Брови Картрайта медленно поползли вверх, он сложил руки на груди.
— Она спит, — коротко сообщил Томас. — Доктор Лоусон говорит, что это всего лишь небольшое желудочное недомогание, которое пройдет через пару дней.
— Ясно, — ответил Картрайт и, помолчав, добавил: — Я полагаю, ты объяснишь мне, какая муха тебя укусила? Ты ведешь себя со мной так, будто я вознамерился обесчестить девушку. Хотя ты полагался на мой такт. Ну а сейчас… — Он усмехнулся: — Я мог бы повременить с этим, пока у нее не пройдет жар.

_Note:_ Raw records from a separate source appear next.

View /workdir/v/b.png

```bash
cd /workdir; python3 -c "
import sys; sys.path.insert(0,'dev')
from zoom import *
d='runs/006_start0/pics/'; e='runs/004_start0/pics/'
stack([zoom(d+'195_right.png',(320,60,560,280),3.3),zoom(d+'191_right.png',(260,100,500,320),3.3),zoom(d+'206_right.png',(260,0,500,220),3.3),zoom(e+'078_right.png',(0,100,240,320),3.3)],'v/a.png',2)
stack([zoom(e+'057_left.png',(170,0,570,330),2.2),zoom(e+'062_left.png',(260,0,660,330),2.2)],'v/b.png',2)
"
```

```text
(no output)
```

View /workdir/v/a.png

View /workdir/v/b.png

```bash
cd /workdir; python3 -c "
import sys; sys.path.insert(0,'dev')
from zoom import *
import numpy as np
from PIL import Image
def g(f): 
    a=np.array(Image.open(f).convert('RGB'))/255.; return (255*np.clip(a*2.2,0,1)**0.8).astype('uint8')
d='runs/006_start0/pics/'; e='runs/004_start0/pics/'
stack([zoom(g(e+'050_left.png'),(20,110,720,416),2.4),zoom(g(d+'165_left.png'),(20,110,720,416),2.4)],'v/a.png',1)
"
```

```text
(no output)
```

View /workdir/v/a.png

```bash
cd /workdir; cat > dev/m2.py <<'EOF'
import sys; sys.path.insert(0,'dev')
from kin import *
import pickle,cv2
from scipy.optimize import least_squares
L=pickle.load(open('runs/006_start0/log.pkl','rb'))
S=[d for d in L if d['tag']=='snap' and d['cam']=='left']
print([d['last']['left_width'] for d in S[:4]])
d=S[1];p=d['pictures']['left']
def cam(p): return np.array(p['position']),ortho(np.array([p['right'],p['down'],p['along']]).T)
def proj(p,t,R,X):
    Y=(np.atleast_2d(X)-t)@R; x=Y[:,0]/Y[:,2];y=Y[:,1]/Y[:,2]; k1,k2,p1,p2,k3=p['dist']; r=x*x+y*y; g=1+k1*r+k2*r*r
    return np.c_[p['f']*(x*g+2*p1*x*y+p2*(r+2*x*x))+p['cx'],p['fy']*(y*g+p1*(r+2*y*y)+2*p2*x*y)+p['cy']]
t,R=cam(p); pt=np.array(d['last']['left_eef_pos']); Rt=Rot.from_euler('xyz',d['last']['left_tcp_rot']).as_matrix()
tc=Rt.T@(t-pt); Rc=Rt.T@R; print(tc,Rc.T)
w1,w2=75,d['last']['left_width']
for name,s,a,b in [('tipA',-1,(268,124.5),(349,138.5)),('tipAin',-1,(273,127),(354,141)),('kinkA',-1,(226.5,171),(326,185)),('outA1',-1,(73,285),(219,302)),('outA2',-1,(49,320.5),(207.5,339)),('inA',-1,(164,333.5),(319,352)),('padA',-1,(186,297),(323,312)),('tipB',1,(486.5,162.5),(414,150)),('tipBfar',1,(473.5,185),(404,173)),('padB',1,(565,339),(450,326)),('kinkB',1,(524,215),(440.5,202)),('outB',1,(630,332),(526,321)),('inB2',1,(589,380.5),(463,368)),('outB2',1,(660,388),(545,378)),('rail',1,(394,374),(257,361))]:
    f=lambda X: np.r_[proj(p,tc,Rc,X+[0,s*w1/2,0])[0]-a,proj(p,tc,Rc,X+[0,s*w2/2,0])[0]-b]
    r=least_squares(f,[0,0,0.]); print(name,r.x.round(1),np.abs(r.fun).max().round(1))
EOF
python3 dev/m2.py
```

— Я рад, что ты способен шутить в такой момент.
В последнее время Томас не находил ничего забавного в шутках и юморе своего друга.
— Неужели я выгляжу как человек, которого это забавляет? Уверяю тебя, я совершенно серьезен, — отозвался Картрайт, и на лице его не появилось обычной для него суховатой полуулыбки.
В Томасе поднималось что-то похожее на тихую ярость.
— Ты оставишь ее в покое, черт возьми? Неужели это непонятно? С ней нельзя обращаться, как с девкой. Она находится на моем попечении, и я сам буду о ней заботиться.
— Я полагал, что ты с трудом ее выносишь, и думал облегчить твою жизнь, временно взяв на себя заботы о ней.
Поток ругательств уже готов был излиться из уст Томаса, но он ограничился коротким проклятием:
— Иди ты к чертовой матери!
— Ну, для этого мне нужна компания, — мгновенно последовал ответ Картрайта, и уголки его губ приподнялись в иронической ухмылке, настолько возмутившей Томаса, что ему захотелось огреть своего друга по голове чем-нибудь тяжелым.
Но он взял себя в руки и ограничился тем, что, стараясь сохранить остатки самообладания, молча досчитал до десяти.
— Я рад, что ты продолжаешь находить в этой ситуации что-то забавное — проговорил он.
— Я Не нахожу ничего хоть в малейшей степени забавного в болезни леди Амелии. Что же касается тебя…
Он не договорил — ему не хотелось ссориться с Томасом.
— Право же, Армстронг, твое поведение достойно пещерного человека, да еще из-за девушки, привязанность к которой ты отрицаешь.
Друг представил свой аргумент в изящной форме, аккуратно упакованным и перевязанным ленточкой.